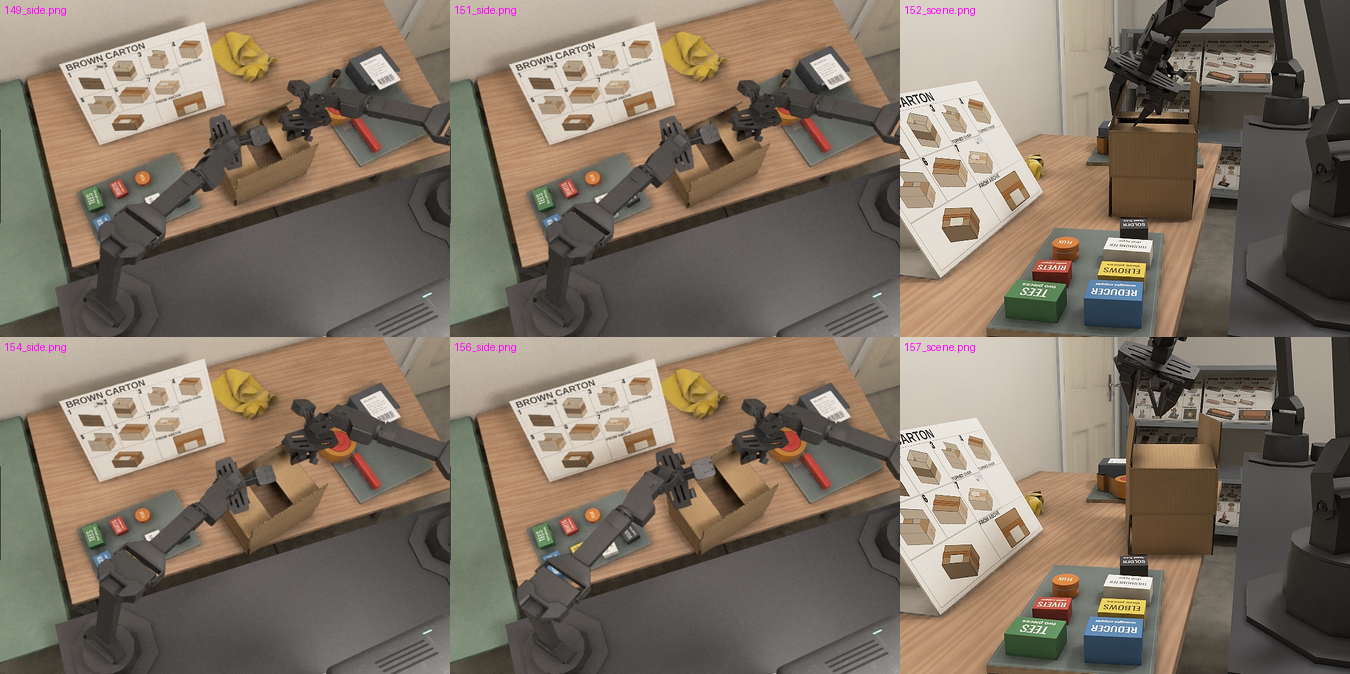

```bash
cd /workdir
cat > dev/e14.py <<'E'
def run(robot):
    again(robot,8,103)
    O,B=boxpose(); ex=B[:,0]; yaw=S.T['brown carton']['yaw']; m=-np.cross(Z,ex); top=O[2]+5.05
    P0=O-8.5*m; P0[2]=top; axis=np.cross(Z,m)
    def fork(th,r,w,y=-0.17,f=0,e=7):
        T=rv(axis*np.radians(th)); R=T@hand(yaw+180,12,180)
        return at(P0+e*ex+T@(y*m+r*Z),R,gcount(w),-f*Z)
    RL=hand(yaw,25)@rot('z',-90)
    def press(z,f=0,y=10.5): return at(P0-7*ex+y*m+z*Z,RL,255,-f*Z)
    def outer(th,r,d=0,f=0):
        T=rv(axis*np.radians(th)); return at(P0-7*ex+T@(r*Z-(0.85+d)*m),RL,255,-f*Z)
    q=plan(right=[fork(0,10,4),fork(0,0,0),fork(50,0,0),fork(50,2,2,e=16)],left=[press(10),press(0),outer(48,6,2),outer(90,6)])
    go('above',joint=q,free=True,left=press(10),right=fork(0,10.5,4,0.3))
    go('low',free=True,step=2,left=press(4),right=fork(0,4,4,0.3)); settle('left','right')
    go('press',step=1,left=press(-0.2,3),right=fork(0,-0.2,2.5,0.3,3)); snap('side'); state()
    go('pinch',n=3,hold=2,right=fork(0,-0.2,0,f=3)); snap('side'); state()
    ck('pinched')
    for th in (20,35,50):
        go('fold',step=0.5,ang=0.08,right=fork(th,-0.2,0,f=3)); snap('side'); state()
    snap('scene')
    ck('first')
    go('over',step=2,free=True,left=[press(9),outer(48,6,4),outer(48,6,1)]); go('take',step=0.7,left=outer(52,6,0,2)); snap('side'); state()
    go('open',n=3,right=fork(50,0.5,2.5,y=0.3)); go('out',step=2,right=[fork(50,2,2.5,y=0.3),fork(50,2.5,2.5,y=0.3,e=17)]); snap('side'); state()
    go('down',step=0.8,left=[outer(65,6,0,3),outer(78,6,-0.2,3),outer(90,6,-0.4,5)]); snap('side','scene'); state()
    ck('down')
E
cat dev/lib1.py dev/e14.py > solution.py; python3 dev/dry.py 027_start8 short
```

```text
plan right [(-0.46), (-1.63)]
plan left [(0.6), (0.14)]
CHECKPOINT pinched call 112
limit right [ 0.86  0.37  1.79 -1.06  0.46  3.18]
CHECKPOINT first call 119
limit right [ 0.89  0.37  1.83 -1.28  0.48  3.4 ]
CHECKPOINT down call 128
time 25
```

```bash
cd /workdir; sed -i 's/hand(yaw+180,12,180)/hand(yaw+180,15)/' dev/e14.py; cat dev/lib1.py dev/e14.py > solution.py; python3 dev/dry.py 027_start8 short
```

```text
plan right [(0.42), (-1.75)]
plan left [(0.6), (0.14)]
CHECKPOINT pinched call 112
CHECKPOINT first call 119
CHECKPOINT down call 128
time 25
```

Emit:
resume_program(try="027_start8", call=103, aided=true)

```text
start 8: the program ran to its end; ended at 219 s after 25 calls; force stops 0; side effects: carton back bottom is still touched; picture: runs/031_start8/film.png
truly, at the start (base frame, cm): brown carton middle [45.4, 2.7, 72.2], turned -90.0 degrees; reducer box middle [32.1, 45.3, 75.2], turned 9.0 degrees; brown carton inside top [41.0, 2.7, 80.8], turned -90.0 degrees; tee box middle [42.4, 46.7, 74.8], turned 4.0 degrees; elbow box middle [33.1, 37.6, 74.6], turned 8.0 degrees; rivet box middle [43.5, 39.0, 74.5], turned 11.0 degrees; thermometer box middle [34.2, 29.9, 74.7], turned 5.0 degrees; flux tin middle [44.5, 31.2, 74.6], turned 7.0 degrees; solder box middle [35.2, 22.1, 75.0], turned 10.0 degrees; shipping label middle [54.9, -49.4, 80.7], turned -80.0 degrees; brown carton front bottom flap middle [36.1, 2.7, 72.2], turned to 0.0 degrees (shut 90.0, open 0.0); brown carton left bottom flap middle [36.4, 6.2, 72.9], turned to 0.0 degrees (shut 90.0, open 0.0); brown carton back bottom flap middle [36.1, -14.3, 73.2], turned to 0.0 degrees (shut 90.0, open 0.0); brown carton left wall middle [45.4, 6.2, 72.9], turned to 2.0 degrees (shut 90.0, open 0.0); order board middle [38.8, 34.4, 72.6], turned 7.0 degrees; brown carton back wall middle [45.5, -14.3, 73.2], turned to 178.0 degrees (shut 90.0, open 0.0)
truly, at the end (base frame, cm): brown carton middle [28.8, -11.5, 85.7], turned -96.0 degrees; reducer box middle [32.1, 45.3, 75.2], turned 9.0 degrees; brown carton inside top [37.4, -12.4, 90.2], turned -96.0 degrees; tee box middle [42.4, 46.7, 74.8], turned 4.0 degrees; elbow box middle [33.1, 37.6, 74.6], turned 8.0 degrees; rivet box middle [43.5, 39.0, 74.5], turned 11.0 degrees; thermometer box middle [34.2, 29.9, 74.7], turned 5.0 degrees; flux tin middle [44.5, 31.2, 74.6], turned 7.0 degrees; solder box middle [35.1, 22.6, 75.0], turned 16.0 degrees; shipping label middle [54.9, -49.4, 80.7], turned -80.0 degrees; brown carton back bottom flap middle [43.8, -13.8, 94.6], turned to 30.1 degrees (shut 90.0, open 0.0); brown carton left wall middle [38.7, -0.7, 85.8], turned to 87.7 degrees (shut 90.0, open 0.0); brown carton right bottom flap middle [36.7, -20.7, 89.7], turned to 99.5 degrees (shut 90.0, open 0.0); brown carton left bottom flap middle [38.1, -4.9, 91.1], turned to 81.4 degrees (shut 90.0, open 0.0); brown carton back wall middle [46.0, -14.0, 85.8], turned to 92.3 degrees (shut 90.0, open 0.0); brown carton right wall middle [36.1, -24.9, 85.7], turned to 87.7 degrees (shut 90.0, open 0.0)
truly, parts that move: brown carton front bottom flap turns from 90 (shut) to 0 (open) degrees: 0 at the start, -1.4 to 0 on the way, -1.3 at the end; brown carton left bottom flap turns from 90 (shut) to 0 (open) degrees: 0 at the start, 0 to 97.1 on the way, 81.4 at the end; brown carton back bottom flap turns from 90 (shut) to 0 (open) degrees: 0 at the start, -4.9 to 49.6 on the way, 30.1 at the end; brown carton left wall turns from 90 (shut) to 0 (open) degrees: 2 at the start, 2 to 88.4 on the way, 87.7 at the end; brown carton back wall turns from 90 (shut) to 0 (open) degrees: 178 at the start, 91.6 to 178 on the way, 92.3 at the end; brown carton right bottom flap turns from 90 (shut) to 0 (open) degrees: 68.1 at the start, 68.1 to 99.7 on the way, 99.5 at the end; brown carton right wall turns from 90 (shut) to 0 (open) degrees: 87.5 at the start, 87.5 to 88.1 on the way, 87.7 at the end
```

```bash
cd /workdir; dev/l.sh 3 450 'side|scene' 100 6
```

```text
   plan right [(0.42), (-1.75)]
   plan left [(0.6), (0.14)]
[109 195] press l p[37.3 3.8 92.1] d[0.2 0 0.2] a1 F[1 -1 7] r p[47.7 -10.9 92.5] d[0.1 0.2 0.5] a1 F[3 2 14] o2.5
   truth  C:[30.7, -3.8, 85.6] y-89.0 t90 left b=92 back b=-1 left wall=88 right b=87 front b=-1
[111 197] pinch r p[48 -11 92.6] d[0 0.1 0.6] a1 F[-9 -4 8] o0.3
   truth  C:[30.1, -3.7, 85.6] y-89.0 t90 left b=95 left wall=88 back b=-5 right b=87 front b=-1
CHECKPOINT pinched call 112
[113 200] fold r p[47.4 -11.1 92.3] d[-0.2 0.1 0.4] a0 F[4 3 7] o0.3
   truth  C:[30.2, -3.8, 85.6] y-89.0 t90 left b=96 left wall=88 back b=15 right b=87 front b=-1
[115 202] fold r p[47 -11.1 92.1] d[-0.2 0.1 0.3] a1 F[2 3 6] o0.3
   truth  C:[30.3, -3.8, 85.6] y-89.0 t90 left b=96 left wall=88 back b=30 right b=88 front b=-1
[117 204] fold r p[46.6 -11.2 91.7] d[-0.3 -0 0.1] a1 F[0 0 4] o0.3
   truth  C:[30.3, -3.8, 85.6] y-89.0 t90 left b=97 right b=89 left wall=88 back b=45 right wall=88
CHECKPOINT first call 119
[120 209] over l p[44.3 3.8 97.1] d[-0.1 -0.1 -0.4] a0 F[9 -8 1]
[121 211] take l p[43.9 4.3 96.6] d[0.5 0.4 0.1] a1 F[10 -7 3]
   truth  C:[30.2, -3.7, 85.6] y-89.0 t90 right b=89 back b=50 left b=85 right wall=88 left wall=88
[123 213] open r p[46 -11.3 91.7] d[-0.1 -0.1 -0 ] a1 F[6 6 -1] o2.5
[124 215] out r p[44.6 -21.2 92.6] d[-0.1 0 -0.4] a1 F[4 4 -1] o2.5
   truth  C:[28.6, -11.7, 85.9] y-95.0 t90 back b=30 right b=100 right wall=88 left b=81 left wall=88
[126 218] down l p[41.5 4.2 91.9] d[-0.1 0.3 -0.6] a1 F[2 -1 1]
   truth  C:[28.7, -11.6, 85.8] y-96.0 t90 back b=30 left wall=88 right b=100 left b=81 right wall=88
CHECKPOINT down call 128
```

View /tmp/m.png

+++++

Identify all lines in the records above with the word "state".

    go('press',step=1,left=press(-0.2,3),right=fork(0,-0.2,2.5,0.3,3)); snap('side'); state()
    go('pinch',n=3,hold=2,right=fork(0,-0.2,0,f=3)); snap('side'); state()
        go('fold',step=0.5,ang=0.08,right=fork(th,-0.2,0,f=3)); snap('side'); state()
    go('over',step=2,free=True,left=[press(9),outer(48,6,4),outer(48,6,1)]); go('take',step=0.7,left=outer(52,6,0,2)); snap('side'); state()
    go('open',n=3,right=fork(50,0.5,2.5,y=0.3)); go('out',step=2,right=[fork(50,2,2.5,y=0.3),fork(50,2.5,2.5,y=0.3,e=17)]); snap('side'); state()
    go('down',step=0.8,left=[outer(65,6,0,3),outer(78,6,-0.2,3),outer(90,6,-0.4,5)]); snap('side','scene'); state()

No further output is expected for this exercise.